Saturday, 9 June 2012

Extracts from an essay on Early Chinese Experience in the UK


Having written a ten thousand word dissertation on the topic 'Early Chinese Immigration to the United Kingdom and its formation through the 'yellow peril' and British racism', I became aware of the effects that these descriptions of nationalities can have on other groups. With hindsight, I would rephrase 'racism' to 'prejudice' to capture assumptions, animosities and micro-aggressions that would not fall foul of being daubed a "racist" act. 

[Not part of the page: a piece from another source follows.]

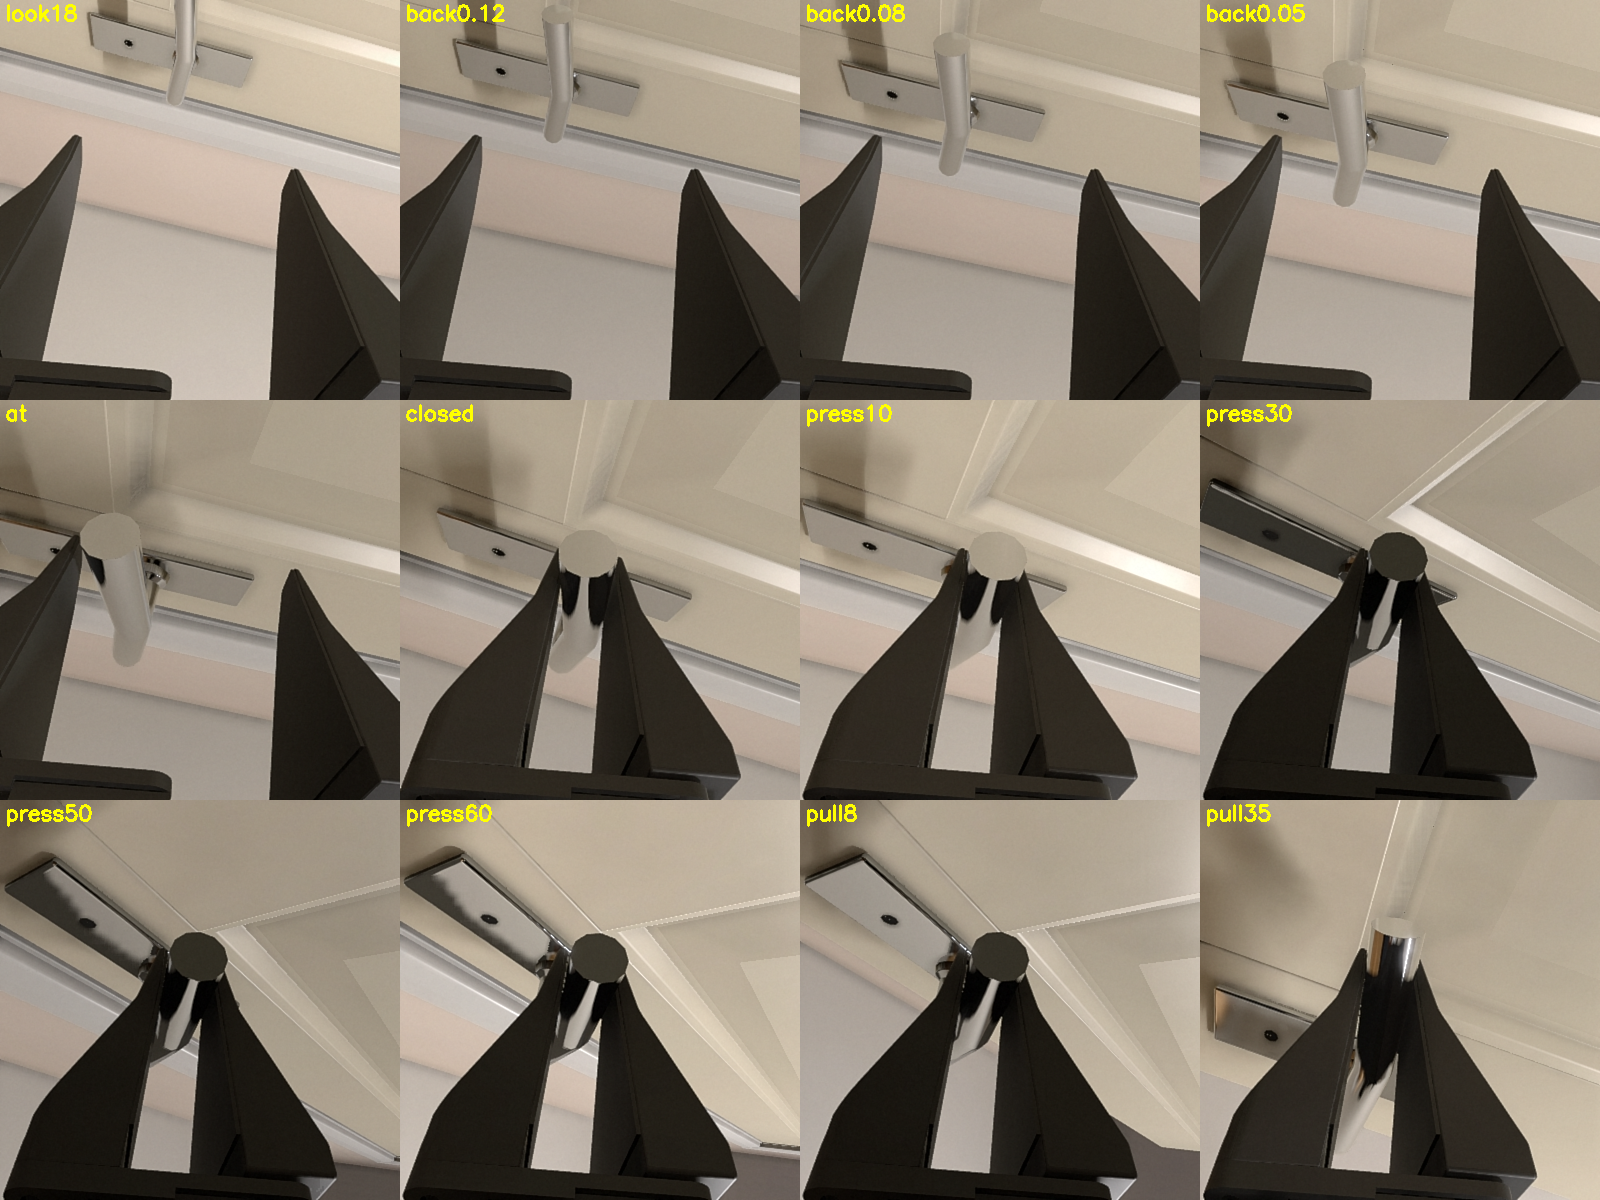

I am intending to revisit the essay and update it to include more modern discourses. Here are extracts from my conclusion.
At the start of early Chinese immigration, the seamen were grouped and housed according to ethnicity by law. As I have argued above, Chinatowns were formed as both a comfort for the isolated and as a reaction to protect against external hostility. Their insular nature bred fears of suspicious activities, and gave Sax Rohmer’s Fu Machu stories plausibility. Even British attempts to stamp out opium affected changes in the Chinese communities, producing underground opium dens perpetuating the image of a vast syndicate.  
British xenophobia forced the Chinese community into opportunistic occupational niches, like laundering clothes, and in time, takeaways. This engendered the impression of Chinese uniformity and conformed to the Yellow Peril’s notion of homogenous racial invasion. One way in which the Chinese settlers of the 19th Century had freedom was their potential to cohabit and marry local women, although this embittered local English men who already had grievances over jobs and pay. Often these mixed race relationships resulted in boycotts, or even erupted into physical attacks. 
The activities of the NSFU continually demonised the Chinese seamen, despite making up only 5000 of the total 45,000 Asiatic mariners. The prevailing discriminatory milieu during and after the Great War provided the backdrop with which to further smear the Chinese immigrants, on the basis of opium addiction and "corruption" of white females. It was feared that Chinese amoral habits would spread, and as a result, repatriation and deportation decimated an already small minority.  
Britain is now a country where nationality is no longer an arbitrary matter of appearance, or the spot of earth where one has the destiny to plop out onto, as the censuses of the nineteenth century assumed. Let the lessons of the early Chinese immigrants show how destructive xenophobia and racial stereotypes can be to society.